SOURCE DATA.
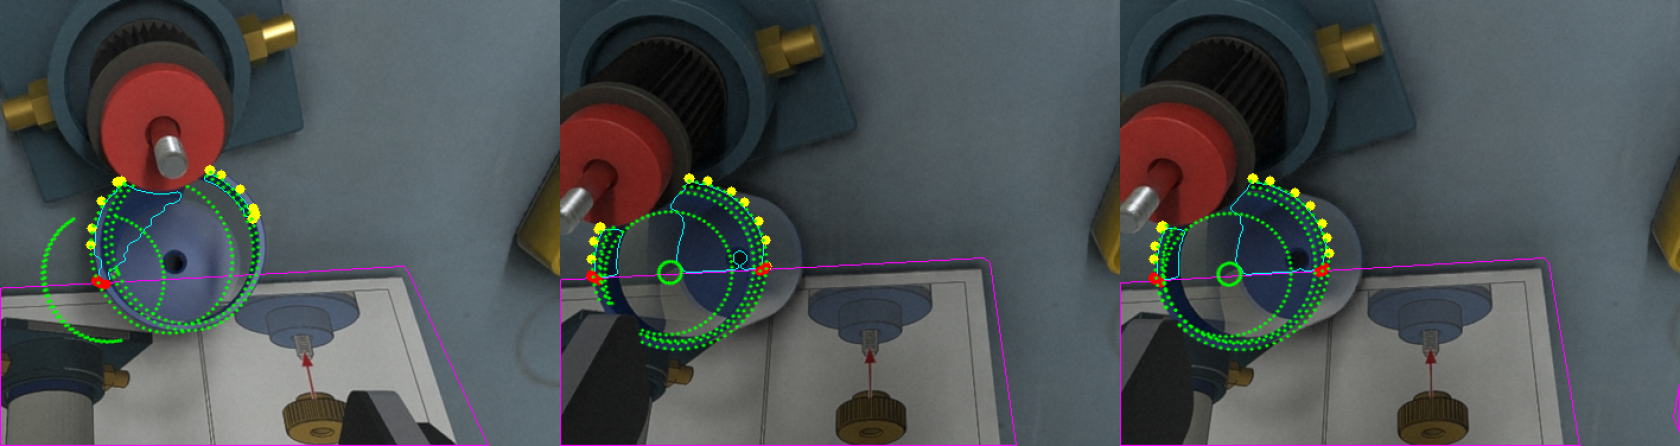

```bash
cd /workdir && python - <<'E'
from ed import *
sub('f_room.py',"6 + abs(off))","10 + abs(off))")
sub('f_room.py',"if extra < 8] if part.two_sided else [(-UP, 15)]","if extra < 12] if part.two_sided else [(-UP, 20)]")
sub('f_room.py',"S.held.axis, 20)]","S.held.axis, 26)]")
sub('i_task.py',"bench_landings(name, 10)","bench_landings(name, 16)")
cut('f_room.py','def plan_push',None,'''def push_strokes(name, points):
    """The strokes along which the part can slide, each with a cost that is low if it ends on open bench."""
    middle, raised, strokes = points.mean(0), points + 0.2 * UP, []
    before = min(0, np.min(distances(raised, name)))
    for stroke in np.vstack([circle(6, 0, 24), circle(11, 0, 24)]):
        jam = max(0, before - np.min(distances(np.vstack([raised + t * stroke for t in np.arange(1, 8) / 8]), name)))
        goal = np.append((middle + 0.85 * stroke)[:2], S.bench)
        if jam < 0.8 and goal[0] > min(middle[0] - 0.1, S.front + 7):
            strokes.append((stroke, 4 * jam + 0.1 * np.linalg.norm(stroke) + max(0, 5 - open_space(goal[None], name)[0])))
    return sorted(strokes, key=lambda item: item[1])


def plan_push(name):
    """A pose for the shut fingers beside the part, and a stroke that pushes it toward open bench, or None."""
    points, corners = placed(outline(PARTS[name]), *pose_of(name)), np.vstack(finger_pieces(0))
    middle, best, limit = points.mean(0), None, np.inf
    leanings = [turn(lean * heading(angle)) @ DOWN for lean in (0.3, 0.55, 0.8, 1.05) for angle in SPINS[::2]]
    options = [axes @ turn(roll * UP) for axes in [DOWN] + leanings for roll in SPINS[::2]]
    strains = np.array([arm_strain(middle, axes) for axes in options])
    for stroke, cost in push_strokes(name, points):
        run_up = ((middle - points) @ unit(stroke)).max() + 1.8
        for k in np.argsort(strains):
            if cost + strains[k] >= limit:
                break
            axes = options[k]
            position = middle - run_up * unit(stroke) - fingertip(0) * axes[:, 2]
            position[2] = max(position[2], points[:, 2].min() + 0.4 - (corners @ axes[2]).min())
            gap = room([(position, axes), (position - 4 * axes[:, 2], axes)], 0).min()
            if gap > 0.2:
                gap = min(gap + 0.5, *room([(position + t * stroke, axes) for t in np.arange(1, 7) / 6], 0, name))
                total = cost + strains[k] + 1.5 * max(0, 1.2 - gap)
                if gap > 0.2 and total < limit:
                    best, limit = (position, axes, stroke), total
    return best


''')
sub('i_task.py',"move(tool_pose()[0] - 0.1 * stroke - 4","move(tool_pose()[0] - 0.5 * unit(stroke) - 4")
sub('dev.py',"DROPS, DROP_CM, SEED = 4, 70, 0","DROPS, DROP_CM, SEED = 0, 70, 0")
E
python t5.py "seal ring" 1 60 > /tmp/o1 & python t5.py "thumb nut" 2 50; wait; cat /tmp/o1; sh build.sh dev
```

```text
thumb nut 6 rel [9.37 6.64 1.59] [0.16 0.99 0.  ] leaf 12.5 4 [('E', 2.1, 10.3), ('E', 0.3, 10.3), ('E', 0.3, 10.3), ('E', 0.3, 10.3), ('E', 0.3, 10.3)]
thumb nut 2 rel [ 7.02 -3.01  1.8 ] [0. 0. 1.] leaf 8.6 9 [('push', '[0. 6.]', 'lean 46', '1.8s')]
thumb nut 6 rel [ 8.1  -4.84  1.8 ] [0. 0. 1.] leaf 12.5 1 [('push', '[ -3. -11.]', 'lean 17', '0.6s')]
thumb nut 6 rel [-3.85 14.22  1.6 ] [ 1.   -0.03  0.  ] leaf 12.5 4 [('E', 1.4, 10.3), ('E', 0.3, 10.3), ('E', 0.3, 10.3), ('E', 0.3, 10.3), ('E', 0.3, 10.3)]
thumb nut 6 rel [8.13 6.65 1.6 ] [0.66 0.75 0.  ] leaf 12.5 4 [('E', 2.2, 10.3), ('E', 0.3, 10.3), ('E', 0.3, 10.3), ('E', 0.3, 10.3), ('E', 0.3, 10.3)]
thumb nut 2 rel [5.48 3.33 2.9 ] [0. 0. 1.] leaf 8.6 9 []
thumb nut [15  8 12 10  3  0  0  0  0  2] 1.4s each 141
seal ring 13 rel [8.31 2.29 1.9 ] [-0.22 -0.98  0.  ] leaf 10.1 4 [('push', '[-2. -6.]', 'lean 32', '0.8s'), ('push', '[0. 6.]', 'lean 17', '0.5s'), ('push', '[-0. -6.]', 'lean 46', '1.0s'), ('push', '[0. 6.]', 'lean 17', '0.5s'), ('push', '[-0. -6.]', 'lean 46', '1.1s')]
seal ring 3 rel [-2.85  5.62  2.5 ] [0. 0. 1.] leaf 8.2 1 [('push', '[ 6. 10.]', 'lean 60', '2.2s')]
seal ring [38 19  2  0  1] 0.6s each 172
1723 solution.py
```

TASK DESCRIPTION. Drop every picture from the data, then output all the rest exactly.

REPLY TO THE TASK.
```bash
cd /workdir && python - <<'E'
from ed import *
sub('f_room.py',"6 + abs(off))","10 + abs(off))")
sub('f_room.py',"if extra < 8] if part.two_sided else [(-UP, 15)]","if extra < 12] if part.two_sided else [(-UP, 20)]")
sub('f_room.py',"S.held.axis, 20)]","S.held.axis, 26)]")
sub('i_task.py',"bench_landings(name, 10)","bench_landings(name, 16)")
cut('f_room.py','def plan_push',None,'''def push_strokes(name, points):
    """The strokes along which the part can slide, each with a cost that is low if it ends on open bench."""
    middle, raised, strokes = points.mean(0), points + 0.2 * UP, []
    before = min(0, np.min(distances(raised, name)))
    for stroke in np.vstack([circle(6, 0, 24), circle(11, 0, 24)]):
        jam = max(0, before - np.min(distances(np.vstack([raised + t * stroke for t in np.arange(1, 8) / 8]), name)))
        goal = np.append((middle + 0.85 * stroke)[:2], S.bench)
        if jam < 0.8 and goal[0] > min(middle[0] - 0.1, S.front + 7):
            strokes.append((stroke, 4 * jam + 0.1 * np.linalg.norm(stroke) + max(0, 5 - open_space(goal[None], name)[0])))
    return sorted(strokes, key=lambda item: item[1])


def plan_push(name):
    """A pose for the shut fingers beside the part, and a stroke that pushes it toward open bench, or None."""
    points, corners = placed(outline(PARTS[name]), *pose_of(name)), np.vstack(finger_pieces(0))
    middle, best, limit = points.mean(0), None, np.inf
    leanings = [turn(lean * heading(angle)) @ DOWN for lean in (0.3, 0.55, 0.8, 1.05) for angle in SPINS[::2]]
    options = [axes @ turn(roll * UP) for axes in [DOWN] + leanings for roll in SPINS[::2]]
    strains = np.array([arm_strain(middle, axes) for axes in options])
    for stroke, cost in push_strokes(name, points):
        run_up = ((middle - points) @ unit(stroke)).max() + 1.8
        for k in np.argsort(strains):
            if cost + strains[k] >= limit:
                break
            axes = options[k]
            position = middle - run_up * unit(stroke) - fingertip(0) * axes[:, 2]
            position[2] = max(position[2], points[:, 2].min() + 0.4 - (corners @ axes[2]).min())
            gap = room([(position, axes), (position - 4 * axes[:, 2], axes)], 0).min()
            if gap > 0.2:
                gap = min(gap + 0.5, *room([(position + t * stroke, axes) for t in np.arange(1, 7) / 6], 0, name))
                total = cost + strains[k] + 1.5 * max(0, 1.2 - gap)
                if gap > 0.2 and total < limit:
                    best, limit = (position, axes, stroke), total
    return best


''')
sub('i_task.py',"move(tool_pose()[0] - 0.1 * stroke - 4","move(tool_pose()[0] - 0.5 * unit(stroke) - 4")
sub('dev.py',"DROPS, DROP_CM, SEED = 4, 70, 0","DROPS, DROP_CM, SEED = 0, 70, 0")
E
python t5.py "seal ring" 1 60 > /tmp/o1 & python t5.py "thumb nut" 2 50; wait; cat /tmp/o1; sh build.sh dev
```

```text
thumb nut 6 rel [9.37 6.64 1.59] [0.16 0.99 0.  ] leaf 12.5 4 [('E', 2.1, 10.3), ('E', 0.3, 10.3), ('E', 0.3, 10.3), ('E', 0.3, 10.3), ('E', 0.3, 10.3)]
thumb nut 2 rel [ 7.02 -3.01  1.8 ] [0. 0. 1.] leaf 8.6 9 [('push', '[0. 6.]', 'lean 46', '1.8s')]
thumb nut 6 rel [ 8.1  -4.84  1.8 ] [0. 0. 1.] leaf 12.5 1 [('push', '[ -3. -11.]', 'lean 17', '0.6s')]
thumb nut 6 rel [-3.85 14.22  1.6 ] [ 1.   -0.03  0.  ] leaf 12.5 4 [('E', 1.4, 10.3), ('E', 0.3, 10.3), ('E', 0.3, 10.3), ('E', 0.3, 10.3), ('E', 0.3, 10.3)]
thumb nut 6 rel [8.13 6.65 1.6 ] [0.66 0.75 0.  ] leaf 12.5 4 [('E', 2.2, 10.3), ('E', 0.3, 10.3), ('E', 0.3, 10.3), ('E', 0.3, 10.3), ('E', 0.3, 10.3)]
thumb nut 2 rel [5.48 3.33 2.9 ] [0. 0. 1.] leaf 8.6 9 []
thumb nut [15  8 12 10  3  0  0  0  0  2] 1.4s each 141
seal ring 13 rel [8.31 2.29 1.9 ] [-0.22 -0.98  0.  ] leaf 10.1 4 [('push', '[-2. -6.]', 'lean 32', '0.8s'), ('push', '[0. 6.]', 'lean 17', '0.5s'), ('push', '[-0. -6.]', 'lean 46', '1.0s'), ('push', '[0. 6.]', 'lean 17', '0.5s'), ('push', '[-0. -6.]', 'lean 46', '1.1s')]
seal ring 3 rel [-2.85  5.62  2.5 ] [0. 0. 1.] leaf 8.2 1 [('push', '[ 6. 10.]', 'lean 60', '2.2s')]
seal ring [38 19  2  0  1] 0.6s each 172
1723 solution.py
```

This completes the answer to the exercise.